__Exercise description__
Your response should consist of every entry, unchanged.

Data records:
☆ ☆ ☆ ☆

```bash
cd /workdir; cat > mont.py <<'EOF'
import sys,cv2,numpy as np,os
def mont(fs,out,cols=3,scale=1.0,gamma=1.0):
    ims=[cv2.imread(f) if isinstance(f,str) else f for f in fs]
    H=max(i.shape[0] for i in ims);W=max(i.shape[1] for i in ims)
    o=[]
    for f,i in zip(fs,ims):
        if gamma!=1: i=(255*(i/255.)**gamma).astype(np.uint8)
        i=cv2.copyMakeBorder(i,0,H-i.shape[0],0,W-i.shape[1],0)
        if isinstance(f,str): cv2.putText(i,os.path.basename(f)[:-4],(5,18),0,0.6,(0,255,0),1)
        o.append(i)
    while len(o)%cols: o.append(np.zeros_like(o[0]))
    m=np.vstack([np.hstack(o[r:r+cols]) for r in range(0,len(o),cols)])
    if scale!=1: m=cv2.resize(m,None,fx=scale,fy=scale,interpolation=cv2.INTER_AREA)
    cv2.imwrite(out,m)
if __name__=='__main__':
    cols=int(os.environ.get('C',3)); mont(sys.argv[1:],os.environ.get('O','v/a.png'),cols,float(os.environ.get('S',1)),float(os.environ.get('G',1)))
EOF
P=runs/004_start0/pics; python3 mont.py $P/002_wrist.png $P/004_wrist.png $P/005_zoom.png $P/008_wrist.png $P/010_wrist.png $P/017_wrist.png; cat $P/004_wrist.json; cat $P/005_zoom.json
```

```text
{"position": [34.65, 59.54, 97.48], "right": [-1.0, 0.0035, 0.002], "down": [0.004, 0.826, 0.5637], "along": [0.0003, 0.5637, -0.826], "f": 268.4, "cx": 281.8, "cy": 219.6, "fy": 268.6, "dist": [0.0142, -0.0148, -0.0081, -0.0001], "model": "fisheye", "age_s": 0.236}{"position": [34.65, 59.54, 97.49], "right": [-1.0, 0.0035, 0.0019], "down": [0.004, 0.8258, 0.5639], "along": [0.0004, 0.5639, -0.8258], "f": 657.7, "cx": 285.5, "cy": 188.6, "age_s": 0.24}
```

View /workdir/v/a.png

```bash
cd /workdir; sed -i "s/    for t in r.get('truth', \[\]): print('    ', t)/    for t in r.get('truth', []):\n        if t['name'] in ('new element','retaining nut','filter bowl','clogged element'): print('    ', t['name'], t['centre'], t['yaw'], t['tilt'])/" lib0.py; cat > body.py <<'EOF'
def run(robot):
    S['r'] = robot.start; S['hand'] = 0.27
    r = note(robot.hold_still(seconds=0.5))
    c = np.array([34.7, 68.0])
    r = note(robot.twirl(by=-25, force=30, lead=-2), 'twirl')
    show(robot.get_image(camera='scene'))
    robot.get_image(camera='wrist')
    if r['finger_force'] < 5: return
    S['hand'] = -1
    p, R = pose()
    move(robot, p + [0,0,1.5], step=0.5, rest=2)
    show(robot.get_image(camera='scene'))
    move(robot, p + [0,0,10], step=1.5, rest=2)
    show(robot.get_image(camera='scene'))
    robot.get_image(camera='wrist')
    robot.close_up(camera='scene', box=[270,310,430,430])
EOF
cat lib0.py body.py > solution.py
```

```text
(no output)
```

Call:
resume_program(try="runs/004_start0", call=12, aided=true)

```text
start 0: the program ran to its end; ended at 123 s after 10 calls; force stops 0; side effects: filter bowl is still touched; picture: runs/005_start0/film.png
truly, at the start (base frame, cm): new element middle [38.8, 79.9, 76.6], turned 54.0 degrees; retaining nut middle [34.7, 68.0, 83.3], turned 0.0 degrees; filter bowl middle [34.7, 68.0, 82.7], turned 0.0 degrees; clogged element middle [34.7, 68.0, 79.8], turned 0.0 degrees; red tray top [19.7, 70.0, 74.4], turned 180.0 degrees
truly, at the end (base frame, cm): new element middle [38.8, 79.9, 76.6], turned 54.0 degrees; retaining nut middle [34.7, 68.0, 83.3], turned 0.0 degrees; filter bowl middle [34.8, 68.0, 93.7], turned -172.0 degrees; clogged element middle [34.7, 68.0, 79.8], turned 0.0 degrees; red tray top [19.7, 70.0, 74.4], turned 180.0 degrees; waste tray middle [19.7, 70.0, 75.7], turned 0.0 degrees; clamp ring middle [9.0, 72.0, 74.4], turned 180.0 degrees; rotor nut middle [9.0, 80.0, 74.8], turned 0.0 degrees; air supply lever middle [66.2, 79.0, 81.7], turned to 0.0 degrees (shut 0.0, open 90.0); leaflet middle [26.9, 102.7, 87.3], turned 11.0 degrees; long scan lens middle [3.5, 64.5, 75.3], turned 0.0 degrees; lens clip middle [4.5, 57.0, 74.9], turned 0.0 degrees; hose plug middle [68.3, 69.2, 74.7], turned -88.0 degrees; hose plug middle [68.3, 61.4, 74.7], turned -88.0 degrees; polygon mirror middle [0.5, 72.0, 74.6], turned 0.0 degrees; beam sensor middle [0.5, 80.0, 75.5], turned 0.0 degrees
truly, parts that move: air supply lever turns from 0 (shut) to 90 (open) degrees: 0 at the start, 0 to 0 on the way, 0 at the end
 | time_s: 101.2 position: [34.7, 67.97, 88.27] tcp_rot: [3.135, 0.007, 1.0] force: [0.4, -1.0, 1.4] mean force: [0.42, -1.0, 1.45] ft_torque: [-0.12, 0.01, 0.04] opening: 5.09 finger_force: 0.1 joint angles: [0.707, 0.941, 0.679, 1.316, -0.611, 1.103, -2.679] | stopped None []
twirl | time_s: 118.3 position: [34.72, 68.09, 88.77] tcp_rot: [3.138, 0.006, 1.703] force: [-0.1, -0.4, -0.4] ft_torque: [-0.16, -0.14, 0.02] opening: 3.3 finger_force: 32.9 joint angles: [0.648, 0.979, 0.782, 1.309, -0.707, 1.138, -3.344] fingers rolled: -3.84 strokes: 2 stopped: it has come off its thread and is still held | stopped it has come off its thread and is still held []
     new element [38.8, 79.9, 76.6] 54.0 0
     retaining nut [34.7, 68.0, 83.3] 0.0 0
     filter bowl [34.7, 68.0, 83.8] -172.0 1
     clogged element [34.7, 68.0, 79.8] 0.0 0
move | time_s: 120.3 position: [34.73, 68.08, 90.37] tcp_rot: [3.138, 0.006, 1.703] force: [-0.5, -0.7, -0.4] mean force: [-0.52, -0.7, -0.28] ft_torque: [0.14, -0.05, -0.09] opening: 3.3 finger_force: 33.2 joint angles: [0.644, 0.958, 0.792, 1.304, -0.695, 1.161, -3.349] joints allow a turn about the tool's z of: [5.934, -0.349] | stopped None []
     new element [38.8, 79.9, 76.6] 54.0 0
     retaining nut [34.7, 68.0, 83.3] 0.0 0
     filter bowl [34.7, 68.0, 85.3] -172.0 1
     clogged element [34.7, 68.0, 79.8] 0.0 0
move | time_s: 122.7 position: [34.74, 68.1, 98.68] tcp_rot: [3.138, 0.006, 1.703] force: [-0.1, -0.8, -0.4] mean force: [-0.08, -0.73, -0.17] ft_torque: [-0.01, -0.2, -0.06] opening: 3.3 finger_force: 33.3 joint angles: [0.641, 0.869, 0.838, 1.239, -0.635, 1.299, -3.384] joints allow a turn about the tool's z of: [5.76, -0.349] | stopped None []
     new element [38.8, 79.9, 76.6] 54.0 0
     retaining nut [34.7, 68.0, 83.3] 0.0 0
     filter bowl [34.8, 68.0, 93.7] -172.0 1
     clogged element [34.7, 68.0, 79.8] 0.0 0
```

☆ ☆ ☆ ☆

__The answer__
```bash
cd /workdir; cat > mont.py <<'EOF'
import sys,cv2,numpy as np,os
def mont(fs,out,cols=3,scale=1.0,gamma=1.0):
    ims=[cv2.imread(f) if isinstance(f,str) else f for f in fs]
    H=max(i.shape[0] for i in ims);W=max(i.shape[1] for i in ims)
    o=[]
    for f,i in zip(fs,ims):
        if gamma!=1: i=(255*(i/255.)**gamma).astype(np.uint8)
        i=cv2.copyMakeBorder(i,0,H-i.shape[0],0,W-i.shape[1],0)
        if isinstance(f,str): cv2.putText(i,os.path.basename(f)[:-4],(5,18),0,0.6,(0,255,0),1)
        o.append(i)
    while len(o)%cols: o.append(np.zeros_like(o[0]))
    m=np.vstack([np.hstack(o[r:r+cols]) for r in range(0,len(o),cols)])
    if scale!=1: m=cv2.resize(m,None,fx=scale,fy=scale,interpolation=cv2.INTER_AREA)
    cv2.imwrite(out,m)
if __name__=='__main__':
    cols=int(os.environ.get('C',3)); mont(sys.argv[1:],os.environ.get('O','v/a.png'),cols,float(os.environ.get('S',1)),float(os.environ.get('G',1)))
EOF
P=runs/004_start0/pics; python3 mont.py $P/002_wrist.png $P/004_wrist.png $P/005_zoom.png $P/008_wrist.png $P/010_wrist.png $P/017_wrist.png; cat $P/004_wrist.json; cat $P/005_zoom.json
```

```text
{"position": [34.65, 59.54, 97.48], "right": [-1.0, 0.0035, 0.002], "down": [0.004, 0.826, 0.5637], "along": [0.0003, 0.5637, -0.826], "f": 268.4, "cx": 281.8, "cy": 219.6, "fy": 268.6, "dist": [0.0142, -0.0148, -0.0081, -0.0001], "model": "fisheye", "age_s": 0.236}{"position": [34.65, 59.54, 97.49], "right": [-1.0, 0.0035, 0.0019], "down": [0.004, 0.8258, 0.5639], "along": [0.0004, 0.5639, -0.8258], "f": 657.7, "cx": 285.5, "cy": 188.6, "age_s": 0.24}
```

View /workdir/v/a.png

```bash
cd /workdir; sed -i "s/    for t in r.get('truth', \[\]): print('    ', t)/    for t in r.get('truth', []):\n        if t['name'] in ('new element','retaining nut','filter bowl','clogged element'): print('    ', t['name'], t['centre'], t['yaw'], t['tilt'])/" lib0.py; cat > body.py <<'EOF'
def run(robot):
    S['r'] = robot.start; S['hand'] = 0.27
    r = note(robot.hold_still(seconds=0.5))
    c = np.array([34.7, 68.0])
    r = note(robot.twirl(by=-25, force=30, lead=-2), 'twirl')
    show(robot.get_image(camera='scene'))
    robot.get_image(camera='wrist')
    if r['finger_force'] < 5: return
    S['hand'] = -1
    p, R = pose()
    move(robot, p + [0,0,1.5], step=0.5, rest=2)
    show(robot.get_image(camera='scene'))
    move(robot, p + [0,0,10], step=1.5, rest=2)
    show(robot.get_image(camera='scene'))
    robot.get_image(camera='wrist')
    robot.close_up(camera='scene', box=[270,310,430,430])
EOF
cat lib0.py body.py > solution.py
```

```text
(no output)
```

Call:
resume_program(try="runs/004_start0", call=12, aided=true)

```text
start 0: the program ran to its end; ended at 123 s after 10 calls; force stops 0; side effects: filter bowl is still touched; picture: runs/005_start0/film.png
truly, at the start (base frame, cm): new element middle [38.8, 79.9, 76.6], turned 54.0 degrees; retaining nut middle [34.7, 68.0, 83.3], turned 0.0 degrees; filter bowl middle [34.7, 68.0, 82.7], turned 0.0 degrees; clogged element middle [34.7, 68.0, 79.8], turned 0.0 degrees; red tray top [19.7, 70.0, 74.4], turned 180.0 degrees
truly, at the end (base frame, cm): new element middle [38.8, 79.9, 76.6], turned 54.0 degrees; retaining nut middle [34.7, 68.0, 83.3], turned 0.0 degrees; filter bowl middle [34.8, 68.0, 93.7], turned -172.0 degrees; clogged element middle [34.7, 68.0, 79.8], turned 0.0 degrees; red tray top [19.7, 70.0, 74.4], turned 180.0 degrees; waste tray middle [19.7, 70.0, 75.7], turned 0.0 degrees; clamp ring middle [9.0, 72.0, 74.4], turned 180.0 degrees; rotor nut middle [9.0, 80.0, 74.8], turned 0.0 degrees; air supply lever middle [66.2, 79.0, 81.7], turned to 0.0 degrees (shut 0.0, open 90.0); leaflet middle [26.9, 102.7, 87.3], turned 11.0 degrees; long scan lens middle [3.5, 64.5, 75.3], turned 0.0 degrees; lens clip middle [4.5, 57.0, 74.9], turned 0.0 degrees; hose plug middle [68.3, 69.2, 74.7], turned -88.0 degrees; hose plug middle [68.3, 61.4, 74.7], turned -88.0 degrees; polygon mirror middle [0.5, 72.0, 74.6], turned 0.0 degrees; beam sensor middle [0.5, 80.0, 75.5], turned 0.0 degrees
truly, parts that move: air supply lever turns from 0 (shut) to 90 (open) degrees: 0 at the start, 0 to 0 on the way, 0 at the end
 | time_s: 101.2 position: [34.7, 67.97, 88.27] tcp_rot: [3.135, 0.007, 1.0] force: [0.4, -1.0, 1.4] mean force: [0.42, -1.0, 1.45] ft_torque: [-0.12, 0.01, 0.04] opening: 5.09 finger_force: 0.1 joint angles: [0.707, 0.941, 0.679, 1.316, -0.611, 1.103, -2.679] | stopped None []
twirl | time_s: 118.3 position: [34.72, 68.09, 88.77] tcp_rot: [3.138, 0.006, 1.703] force: [-0.1, -0.4, -0.4] ft_torque: [-0.16, -0.14, 0.02] opening: 3.3 finger_force: 32.9 joint angles: [0.648, 0.979, 0.782, 1.309, -0.707, 1.138, -3.344] fingers rolled: -3.84 strokes: 2 stopped: it has come off its thread and is still held | stopped it has come off its thread and is still held []
     new element [38.8, 79.9, 76.6] 54.0 0
     retaining nut [34.7, 68.0, 83.3] 0.0 0
     filter bowl [34.7, 68.0, 83.8] -172.0 1
     clogged element [34.7, 68.0, 79.8] 0.0 0
move | time_s: 120.3 position: [34.73, 68.08, 90.37] tcp_rot: [3.138, 0.006, 1.703] force: [-0.5, -0.7, -0.4] mean force: [-0.52, -0.7, -0.28] ft_torque: [0.14, -0.05, -0.09] opening: 3.3 finger_force: 33.2 joint angles: [0.644, 0.958, 0.792, 1.304, -0.695, 1.161, -3.349] joints allow a turn about the tool's z of: [5.934, -0.349] | stopped None []
     new element [38.8, 79.9, 76.6] 54.0 0
     retaining nut [34.7, 68.0, 83.3] 0.0 0
     filter bowl [34.7, 68.0, 85.3] -172.0 1
     clogged element [34.7, 68.0, 79.8] 0.0 0
move | time_s: 122.7 position: [34.74, 68.1, 98.68] tcp_rot: [3.138, 0.006, 1.703] force: [-0.1, -0.8, -0.4] mean force: [-0.08, -0.73, -0.17] ft_torque: [-0.01, -0.2, -0.06] opening: 3.3 finger_force: 33.3 joint angles: [0.641, 0.869, 0.838, 1.239, -0.635, 1.299, -3.384] joints allow a turn about the tool's z of: [5.76, -0.349] | stopped None []
     new element [38.8, 79.9, 76.6] 54.0 0
     retaining nut [34.7, 68.0, 83.3] 0.0 0
     filter bowl [34.8, 68.0, 93.7] -172.0 1
     clogged element [34.7, 68.0, 79.8] 0.0 0
```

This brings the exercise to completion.